Creatine – The pros and cons
Creatine is amongst the most widely used supplements by sportsman, and particularly by weightlifters. It has been widely accepted as one of the most effective supplements out there, with its ability to increase muscle mass, improve performance and gain strength making it the best-selling supplement in the body-building sphere.
However, many have questions whether it is safe. Creatine is considered to be generally safe, with research spanning 25 years, though like anything it may not be the best thing for everyone.
Pros
Studies have shown that creatine can help to protect the brain from neurogenerative disease such as Parkinson or Alzheimer’s. This is largely because creatine enhances energy, and energy loss from brain dysfunction is a big factor is neurogenerative diseases.
Some studies have shown that creatine can help to maintain health blood sugar levels, by increasing the protein that transport glucose in and out of cells.
Creatine is important in ensuring the survival of nerve cells when they are put under stress by their environment. Lack of sleep and stress can deplete these creatine stores in the brain which is why a supplement can be beneficial to restore these. Furthermore, because creatine improves the levels of energy in your brain, this can improve memory processing and brain cell regeneration.
Creatine has been shown to boost the body’s ability to build muscle, providing significant additional gains when you train. Studies showed a reduction in a protein called myostatin, which hinders the growth of muscles.
Some studies showed that creatine improved the weigh-lifting abilities in young men, with this improvement being explained by creatines ability to increase the production of ATP energy. This is the main source of energy for high-intensity workouts and greater ATP energy corresponds to increased strength and power. Over 70% of studies have shown a strong positive correlation between creatine supplementation and better performance in high-intensity exercise.
Creatine has been shown to help resist the effects of exercised-induced fatigue, sleep deprivation and heat-related fatigue.
A study has suggested that creatine can be helpful is repairing muscle damaged by athletic activity. It has been suggested this is due to creatines ability to increase a specific glucose transport protein that helps muscle tissues to efficiently create energy and prevent fatigue.
Some studies have suggested that creatine can actually increase mental performance, namely improved working memory, less mental fatigue and increased intelligence.
Cons
During the loading phase of taking creatine (early part of the supplementation regime) your body increases in both muscle mass and water absorption, which can sometimes lead to bloating. However, this bloating is short-term and resolves itself relatively quickly.
Some people have experienced an upset stomach and diarrhoea due to creatine. This is because creatine can sometimes stay in your intestine if you are unable to fully digest it. It continues to absorb water however, which can lead to diarrhoea.
If you have a kidney disease, creatine has been known to make this worse. This is why you should always consult a doctor before taking any supplement should you have a pre existing health condition.
Creatines tendency to make the body retain more water, as well as to increase muscle mass, can lead to weight gain amongst users. Whilst for most this shouldn’t be a problem, it is worth remembering for athletes competing in sports that have weight requirements e.g., martial arts.
If you take creatine and you are going to take any other drugs, it is first worth consulting a doctor. This is because interactions with certain drugs such as ibuprofen can increase the risk of damage to your kidneys.
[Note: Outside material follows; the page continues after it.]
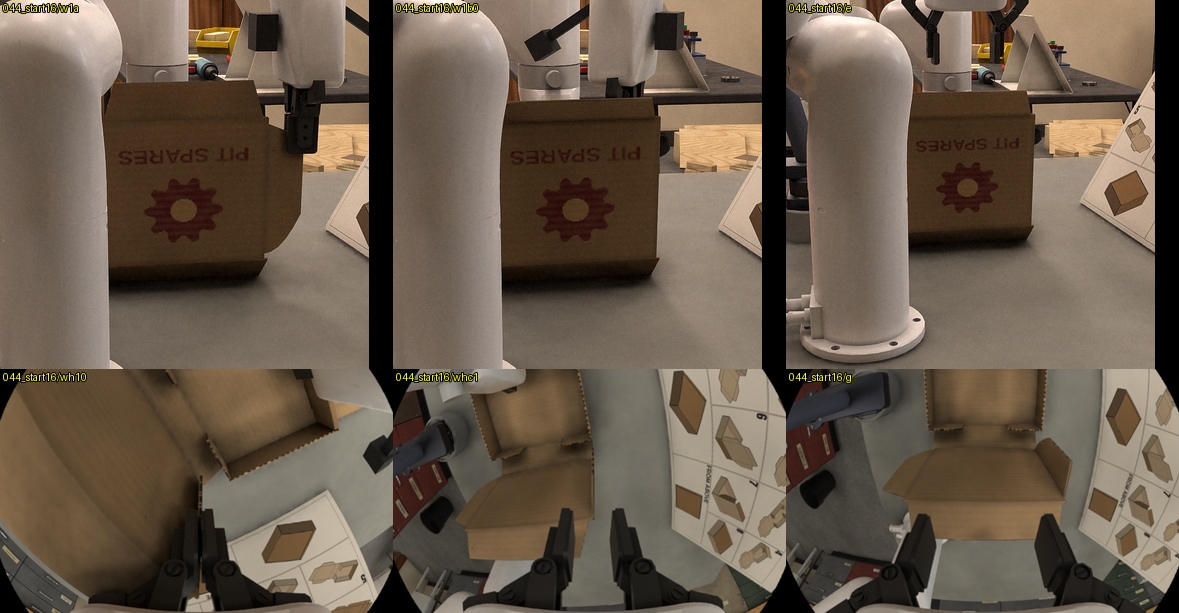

Creatine often comes mixed with other ingredients which may not be good for you. This is why, when looking for creatine, you should always buy 100% creatine monohydrate i.e. pure creatine.
Whilst this isn’t a negative of creatine in of itself, it is worth considering that health organisations generally do not recommend taking creatine before the age of 18. Despite this, teenagers can still very easily buy creatine, which may raise some concerns for parents.
Conclusion
In conclusion, creatine can have many positive benefits for both your physical and mental health. However, like anything, creatine isn’t for everybody and if you are under the age of 18, taking any kind of drug or have an underlying health condition then you should consult a doctor before taking this supplement.